Saturday 14 December 2013

Slipknot - A Sideways View (From The Outside)

So, another day and more people jumping onto what I interpret as another bout of what I call ‘grief tourism’.

By this, I refer to recent events with Slipknot.

I will lay my cards out on the table here - I'm not a fan of them. Now, before anybody starts to get on their high horse I did buy their so called ‘début album’ (which, was actually ‘Mate Feed Kill Repeat’ and not their self titled album) and I gave it a fair go. Granted, it was musically interesting for a short spell of time but to be honest I got bored of them very quickly - in fact, bored of the album in the space of a week and then sold it on. I give many bands a fair ‘crack of the whip’. and I've even checked out things like Bring Me The Horizon and Suicide Silence (which I also dislike) as I am a Metal fan who does give a new band I've never heard of a fair chance before I declare and out and out dislike of them.
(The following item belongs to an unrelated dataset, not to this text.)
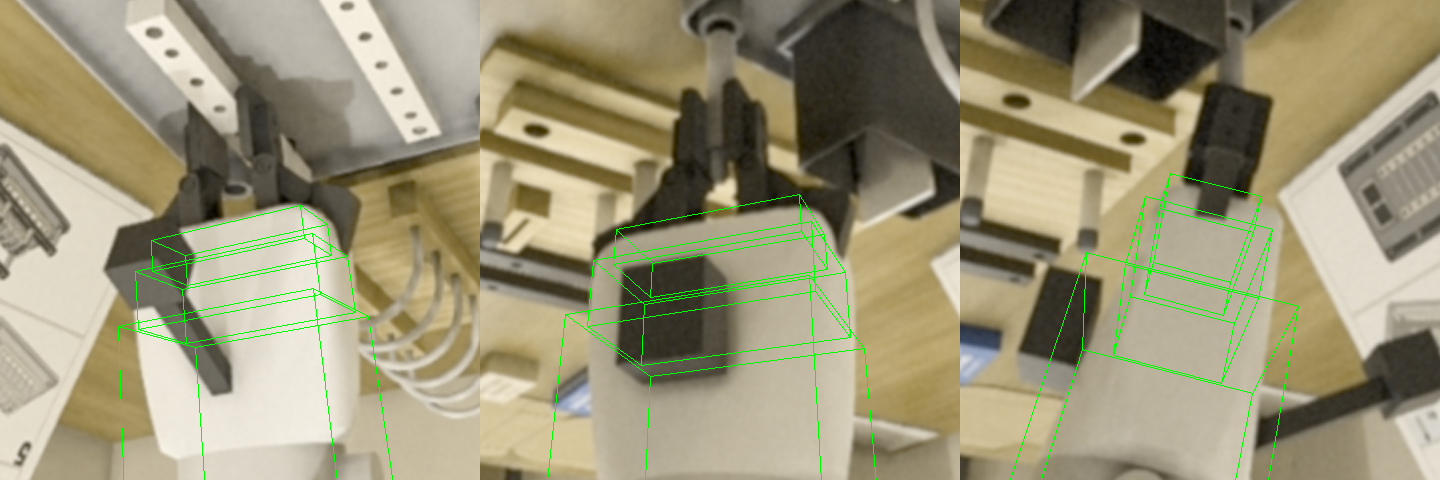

The thing that done it for me with Slipknot, was the fact that the band appear to be a bit of a quasi-engineered gimmick; the whole thing of band members with a strange identity had been done before (like Kiss for instance). Also, at the time when I was into metal (which was a good few years by the time that album came out) the whole Metal world for me had changed for something that was worse - as I got into Metal at a time when Metal was (before Nu-Metal, Skater stuff and things like Blink 182, Green Day, Offspring, Korn and such); and this particular band (amongst a slew of stuff that popped up) was one that left me cold.

Metal had become a completely alien place in some respects, and so I dutifully carried on and missed this particular bandwagon. I use the term quasi engineered due to the fact that ‘Mate Feed Kill Repeat’ was a very individual and interesting piece of work, and Ross Robinson had heavily stylised their sound for the Nu Metal generation, effectively muting the guitar solos and making the band sound like a radio friendly unit shifter. This was made more prevalent with their later albums when they involved more dynamics and variety into their sound; and I always felt that Mushroomhead were far superior, pre-dated Slipknot and were often overlooked.



As much as I don’t like them, they appear to strike a chord and ‘the feels’ (as the kids say) for many people. One thing that I will acknowledge is the fact that they are clearly influenced by some of the more extreme areas of Metal and are nevertheless responsible as an important ‘gateway band’ that got more people into Metal and also gave people a thirst for this glorious form of music and got them into even more bands, made new friends, and became part of a collective they felt they belonged to when mainstream society had otherwise left a cold taste in their collective mouths with bland manufactured pop music. This, is also something worthy of commendation.



From what I interpret of recent news, the departure of Joey Jordison and the feelings about this is probably going a bit too far overboard; many bands have drummers or guitarists leave with randomly variable results; some bands it makes no difference, some bands it can affect them dramatically - for worse or for better. From what I understand, the band members have a lot of different things going on and naturally they are finding it difficult to progress due to the death of Paul Grey (as did Metallica when Cliff Burton died). Therefore, I believe that it won’t necessarily be the end of the band as of yet (at the time that this blog was originally composed) and people going as far to say they are ‘mourning’ the departure of a band member is somewhat overkill.



Sadly, in the ‘information age’ you could be forgiven for thinking that any polar opposite opinion is strictly ‘verboten’. Don’t get me wrong, I love my music and I love being a part of the alternative scene but I feel that there has been some over the top fanaticism that is lacking perspective which can ruin it for everybody else - which should be left to the likes of Justin Bieber fans, or whatever is popular this week to ‘The Normalloes’. I have genuinely lamented the departure of bands, band members and the death of band members, notably the deaths of Chuck Schuldiner, Terje Bakken, Quorthon and Pete Steele hit me particularly hard and I will actually go as far to lay my cards on the table and admit to shedding a tear about the news.



But there is ONE thing for certain - if somebody disagreed about it I didn't go shoving it down their throats and calling out the ‘Hate Police’ like some people on the Internet have done because I dared to challenge what I believed to be their ‘Tin Gods’; one person’s tin god is someone else's sacred cow - and not everybody can be expected to hold the same opinion. Therefore, as a consequence I will never fashion what I stand up for to suit anybody else. In fact, the more something appears to be a bandwagon the more that I am inclined to challenge it, as herd conformity should not be a default pattern of life.

Otherwise, we might as well become North Korea Jnr and be done with it. And that, isn't the best way of doing things, is it?